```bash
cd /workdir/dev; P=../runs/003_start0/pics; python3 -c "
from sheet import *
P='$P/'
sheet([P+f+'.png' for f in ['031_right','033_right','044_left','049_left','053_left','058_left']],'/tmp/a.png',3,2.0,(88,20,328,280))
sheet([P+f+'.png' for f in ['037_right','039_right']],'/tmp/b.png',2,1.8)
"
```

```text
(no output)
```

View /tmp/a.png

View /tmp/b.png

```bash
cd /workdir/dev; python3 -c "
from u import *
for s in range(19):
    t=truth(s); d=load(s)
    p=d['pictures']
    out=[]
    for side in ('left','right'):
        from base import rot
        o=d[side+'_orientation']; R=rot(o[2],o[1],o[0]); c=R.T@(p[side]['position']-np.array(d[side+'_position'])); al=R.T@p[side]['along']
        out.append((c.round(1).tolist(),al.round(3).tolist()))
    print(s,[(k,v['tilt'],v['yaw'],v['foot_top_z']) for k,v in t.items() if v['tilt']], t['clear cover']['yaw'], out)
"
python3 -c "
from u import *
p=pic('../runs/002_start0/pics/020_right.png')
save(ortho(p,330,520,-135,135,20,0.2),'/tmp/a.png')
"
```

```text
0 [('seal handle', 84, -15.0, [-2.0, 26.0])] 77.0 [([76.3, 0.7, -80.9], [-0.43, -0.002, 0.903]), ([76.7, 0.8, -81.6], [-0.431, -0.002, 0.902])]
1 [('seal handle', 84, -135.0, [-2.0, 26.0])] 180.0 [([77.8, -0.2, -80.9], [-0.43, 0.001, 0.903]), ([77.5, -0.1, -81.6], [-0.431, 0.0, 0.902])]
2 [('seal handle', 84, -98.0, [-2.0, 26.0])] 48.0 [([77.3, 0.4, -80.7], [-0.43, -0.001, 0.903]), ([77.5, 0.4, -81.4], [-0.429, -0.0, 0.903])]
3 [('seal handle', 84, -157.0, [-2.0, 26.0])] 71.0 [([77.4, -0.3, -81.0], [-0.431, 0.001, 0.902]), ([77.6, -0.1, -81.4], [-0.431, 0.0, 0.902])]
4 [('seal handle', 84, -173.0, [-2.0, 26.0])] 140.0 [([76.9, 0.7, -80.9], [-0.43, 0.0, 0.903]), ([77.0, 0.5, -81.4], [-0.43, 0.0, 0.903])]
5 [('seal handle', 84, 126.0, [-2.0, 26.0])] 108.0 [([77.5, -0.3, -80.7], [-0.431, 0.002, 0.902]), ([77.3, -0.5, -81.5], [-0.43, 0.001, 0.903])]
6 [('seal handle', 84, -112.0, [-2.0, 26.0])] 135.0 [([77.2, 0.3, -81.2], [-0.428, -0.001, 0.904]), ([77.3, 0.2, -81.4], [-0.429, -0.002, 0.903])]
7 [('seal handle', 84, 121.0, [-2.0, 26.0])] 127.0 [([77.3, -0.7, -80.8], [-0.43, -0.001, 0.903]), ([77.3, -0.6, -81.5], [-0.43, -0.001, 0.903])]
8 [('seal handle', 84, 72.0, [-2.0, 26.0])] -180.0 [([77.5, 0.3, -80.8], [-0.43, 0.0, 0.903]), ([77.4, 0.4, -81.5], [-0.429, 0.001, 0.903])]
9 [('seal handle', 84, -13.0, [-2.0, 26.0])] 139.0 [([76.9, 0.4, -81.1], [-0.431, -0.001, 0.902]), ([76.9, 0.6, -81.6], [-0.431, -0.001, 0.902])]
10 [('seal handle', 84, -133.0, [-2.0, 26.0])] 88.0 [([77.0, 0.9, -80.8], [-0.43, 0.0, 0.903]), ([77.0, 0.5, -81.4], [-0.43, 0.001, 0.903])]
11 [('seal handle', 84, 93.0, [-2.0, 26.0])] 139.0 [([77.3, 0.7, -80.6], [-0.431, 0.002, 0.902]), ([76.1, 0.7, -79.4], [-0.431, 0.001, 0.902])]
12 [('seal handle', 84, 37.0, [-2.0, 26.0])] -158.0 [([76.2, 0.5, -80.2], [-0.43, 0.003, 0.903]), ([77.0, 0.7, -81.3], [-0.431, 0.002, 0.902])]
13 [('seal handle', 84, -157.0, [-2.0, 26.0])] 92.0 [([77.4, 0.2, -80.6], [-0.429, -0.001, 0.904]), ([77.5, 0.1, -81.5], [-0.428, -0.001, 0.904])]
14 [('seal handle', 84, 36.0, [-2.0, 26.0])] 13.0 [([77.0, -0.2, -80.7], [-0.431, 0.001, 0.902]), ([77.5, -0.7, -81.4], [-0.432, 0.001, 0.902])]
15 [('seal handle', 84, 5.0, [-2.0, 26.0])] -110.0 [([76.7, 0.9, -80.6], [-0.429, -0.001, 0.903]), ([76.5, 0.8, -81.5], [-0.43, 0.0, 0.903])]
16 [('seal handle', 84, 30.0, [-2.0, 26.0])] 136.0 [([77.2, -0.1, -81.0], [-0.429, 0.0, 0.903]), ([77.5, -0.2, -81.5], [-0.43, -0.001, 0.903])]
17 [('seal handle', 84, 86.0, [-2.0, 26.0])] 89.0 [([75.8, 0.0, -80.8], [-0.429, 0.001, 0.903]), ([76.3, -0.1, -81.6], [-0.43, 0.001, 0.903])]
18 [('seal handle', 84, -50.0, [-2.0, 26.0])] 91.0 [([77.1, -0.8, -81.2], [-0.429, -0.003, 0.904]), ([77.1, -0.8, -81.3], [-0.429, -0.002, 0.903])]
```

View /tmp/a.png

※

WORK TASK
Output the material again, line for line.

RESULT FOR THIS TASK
```bash
cd /workdir/dev; P=../runs/003_start0/pics; python3 -c "
from sheet import *
P='$P/'
sheet([P+f+'.png' for f in ['031_right','033_right','044_left','049_left','053_left','058_left']],'/tmp/a.png',3,2.0,(88,20,328,280))
sheet([P+f+'.png' for f in ['037_right','039_right']],'/tmp/b.png',2,1.8)
"
```

```text
(no output)
```

View /tmp/a.png

View /tmp/b.png

```bash
cd /workdir/dev; python3 -c "
from u import *
for s in range(19):
    t=truth(s); d=load(s)
    p=d['pictures']
    out=[]
    for side in ('left','right'):
        from base import rot
        o=d[side+'_orientation']; R=rot(o[2],o[1],o[0]); c=R.T@(p[side]['position']-np.array(d[side+'_position'])); al=R.T@p[side]['along']
        out.append((c.round(1).tolist(),al.round(3).tolist()))
    print(s,[(k,v['tilt'],v['yaw'],v['foot_top_z']) for k,v in t.items() if v['tilt']], t['clear cover']['yaw'], out)
"
python3 -c "
from u import *
p=pic('../runs/002_start0/pics/020_right.png')
save(ortho(p,330,520,-135,135,20,0.2),'/tmp/a.png')
"
```

```text
0 [('seal handle', 84, -15.0, [-2.0, 26.0])] 77.0 [([76.3, 0.7, -80.9], [-0.43, -0.002, 0.903]), ([76.7, 0.8, -81.6], [-0.431, -0.002, 0.902])]
1 [('seal handle', 84, -135.0, [-2.0, 26.0])] 180.0 [([77.8, -0.2, -80.9], [-0.43, 0.001, 0.903]), ([77.5, -0.1, -81.6], [-0.431, 0.0, 0.902])]
2 [('seal handle', 84, -98.0, [-2.0, 26.0])] 48.0 [([77.3, 0.4, -80.7], [-0.43, -0.001, 0.903]), ([77.5, 0.4, -81.4], [-0.429, -0.0, 0.903])]
3 [('seal handle', 84, -157.0, [-2.0, 26.0])] 71.0 [([77.4, -0.3, -81.0], [-0.431, 0.001, 0.902]), ([77.6, -0.1, -81.4], [-0.431, 0.0, 0.902])]
4 [('seal handle', 84, -173.0, [-2.0, 26.0])] 140.0 [([76.9, 0.7, -80.9], [-0.43, 0.0, 0.903]), ([77.0, 0.5, -81.4], [-0.43, 0.0, 0.903])]
5 [('seal handle', 84, 126.0, [-2.0, 26.0])] 108.0 [([77.5, -0.3, -80.7], [-0.431, 0.002, 0.902]), ([77.3, -0.5, -81.5], [-0.43, 0.001, 0.903])]
6 [('seal handle', 84, -112.0, [-2.0, 26.0])] 135.0 [([77.2, 0.3, -81.2], [-0.428, -0.001, 0.904]), ([77.3, 0.2, -81.4], [-0.429, -0.002, 0.903])]
7 [('seal handle', 84, 121.0, [-2.0, 26.0])] 127.0 [([77.3, -0.7, -80.8], [-0.43, -0.001, 0.903]), ([77.3, -0.6, -81.5], [-0.43, -0.001, 0.903])]
8 [('seal handle', 84, 72.0, [-2.0, 26.0])] -180.0 [([77.5, 0.3, -80.8], [-0.43, 0.0, 0.903]), ([77.4, 0.4, -81.5], [-0.429, 0.001, 0.903])]
9 [('seal handle', 84, -13.0, [-2.0, 26.0])] 139.0 [([76.9, 0.4, -81.1], [-0.431, -0.001, 0.902]), ([76.9, 0.6, -81.6], [-0.431, -0.001, 0.902])]
10 [('seal handle', 84, -133.0, [-2.0, 26.0])] 88.0 [([77.0, 0.9, -80.8], [-0.43, 0.0, 0.903]), ([77.0, 0.5, -81.4], [-0.43, 0.001, 0.903])]
11 [('seal handle', 84, 93.0, [-2.0, 26.0])] 139.0 [([77.3, 0.7, -80.6], [-0.431, 0.002, 0.902]), ([76.1, 0.7, -79.4], [-0.431, 0.001, 0.902])]
12 [('seal handle', 84, 37.0, [-2.0, 26.0])] -158.0 [([76.2, 0.5, -80.2], [-0.43, 0.003, 0.903]), ([77.0, 0.7, -81.3], [-0.431, 0.002, 0.902])]
13 [('seal handle', 84, -157.0, [-2.0, 26.0])] 92.0 [([77.4, 0.2, -80.6], [-0.429, -0.001, 0.904]), ([77.5, 0.1, -81.5], [-0.428, -0.001, 0.904])]
14 [('seal handle', 84, 36.0, [-2.0, 26.0])] 13.0 [([77.0, -0.2, -80.7], [-0.431, 0.001, 0.902]), ([77.5, -0.7, -81.4], [-0.432, 0.001, 0.902])]
15 [('seal handle', 84, 5.0, [-2.0, 26.0])] -110.0 [([76.7, 0.9, -80.6], [-0.429, -0.001, 0.903]), ([76.5, 0.8, -81.5], [-0.43, 0.0, 0.903])]
16 [('seal handle', 84, 30.0, [-2.0, 26.0])] 136.0 [([77.2, -0.1, -81.0], [-0.429, 0.0, 0.903]), ([77.5, -0.2, -81.5], [-0.43, -0.001, 0.903])]
17 [('seal handle', 84, 86.0, [-2.0, 26.0])] 89.0 [([75.8, 0.0, -80.8], [-0.429, 0.001, 0.903]), ([76.3, -0.1, -81.6], [-0.43, 0.001, 0.903])]
18 [('seal handle', 84, -50.0, [-2.0, 26.0])] 91.0 [([77.1, -0.8, -81.2], [-0.429, -0.003, 0.904]), ([77.1, -0.8, -81.3], [-0.429, -0.002, 0.903])]
```

View /tmp/a.png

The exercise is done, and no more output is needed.